The image above shows some of the results by plotting the artworks by date along the horizontal axis and by a work’s influence – which is the score it received from the algorithm – on the vertical axis. By depicting the works in this manner you instantly see, for example, that Vermeer (another Dutch painter – no coincidence here) in the 17th Century was very influential with his Gezicht op Delft (‘View of Delft’) and Vrouw met Weegschaal (‘Woman holding a balance’).
Dissecting a work of art
The process is not just more accurate than the gut feeling of the art critic, but also automated. The researcher from Rutgers built an algorithm with very advanced software that is able to dissect an image in different classemes (or tags, as I would call them), which are the different features of a painting, such as colour, texture and technique. But it can also recognize more sophisticated features such as a person, house or landscape. And even more subtle depictions can be recognized, such as walking, specific interactions between individuals or death. The algorithm is able to produce a whopping total of 2,559 different classemes, which thus enables it to make quite an accurate description of an image.

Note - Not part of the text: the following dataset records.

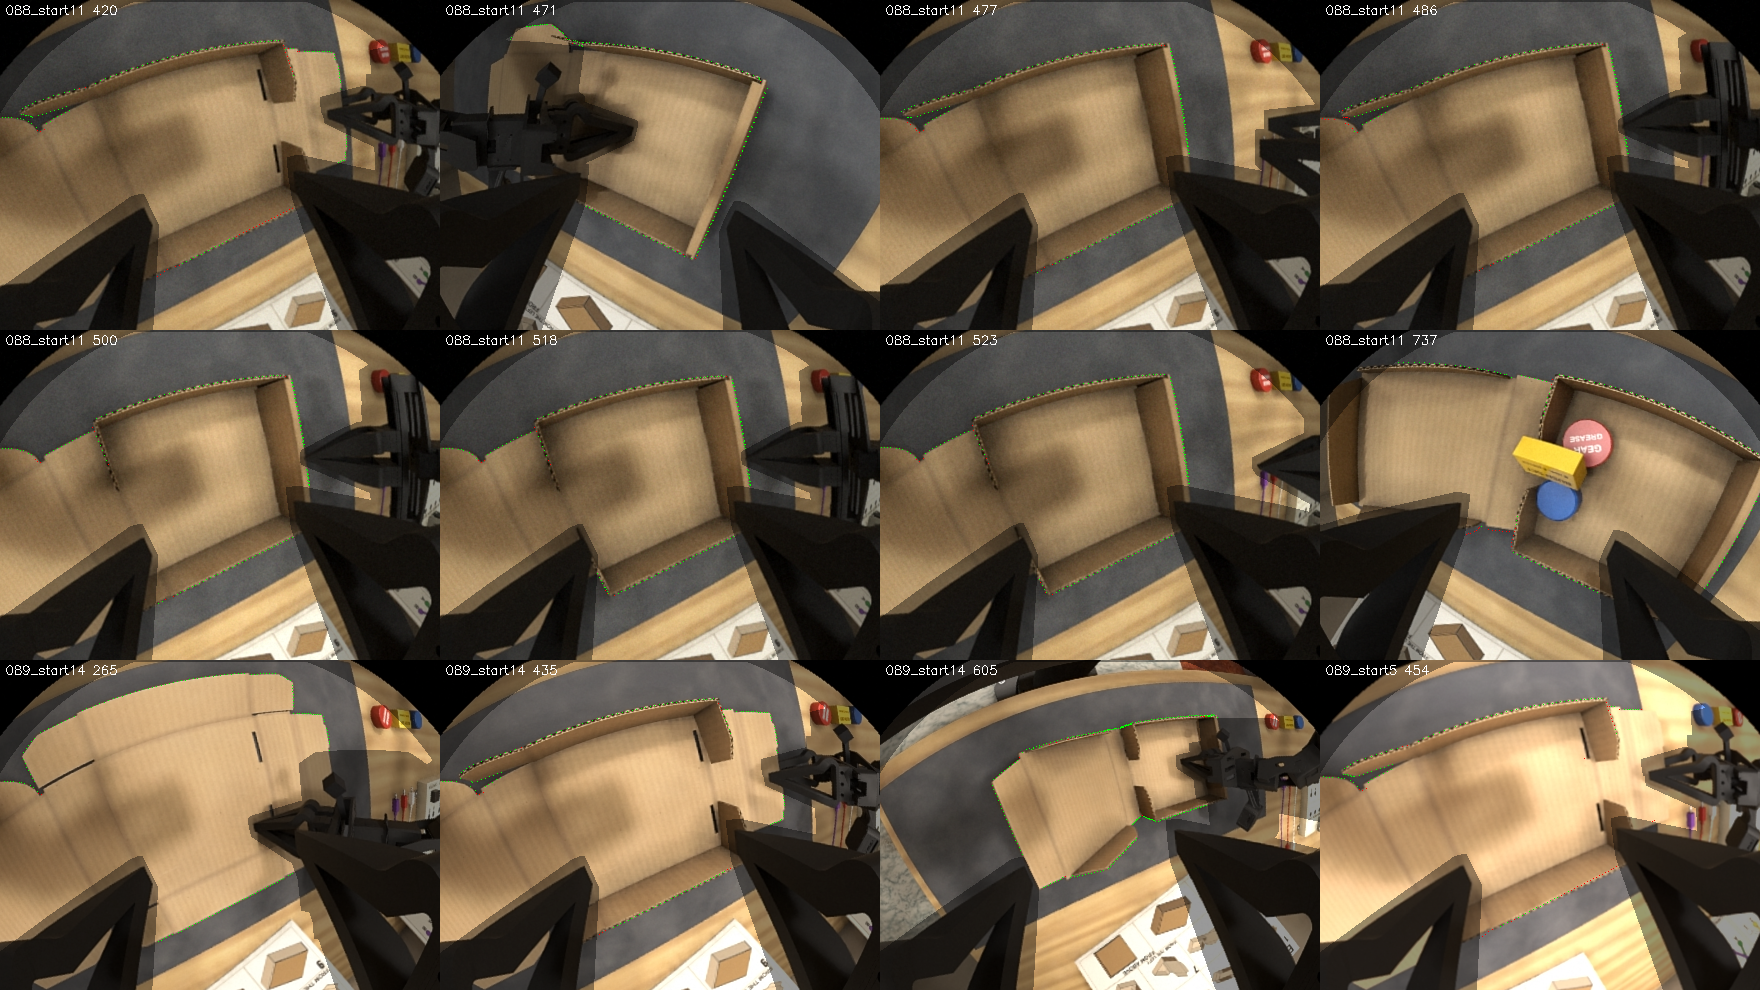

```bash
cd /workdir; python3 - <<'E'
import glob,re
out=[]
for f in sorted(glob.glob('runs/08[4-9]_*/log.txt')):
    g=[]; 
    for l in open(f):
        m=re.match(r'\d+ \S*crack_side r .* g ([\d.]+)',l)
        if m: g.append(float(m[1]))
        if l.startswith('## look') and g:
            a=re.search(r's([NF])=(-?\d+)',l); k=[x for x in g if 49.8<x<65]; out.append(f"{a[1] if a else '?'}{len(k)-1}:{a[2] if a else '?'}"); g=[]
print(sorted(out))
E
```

The process is not just more accurate than the gut feeling of the art critic, but also automated
Finally, the technique can even form a framework for assessing a wider range of creative products, such as sculptures, literature and poetry. It could therefore become a structural extension of the definition of creativity that will give more weight to the originality of a work. Which means that in the future a discussion between art critics about the merits of an individual work of art doesn’t need to be simply based anymore on their subjective taste or today’s value, but can also be based more directly on the influence the work has had on the history of art.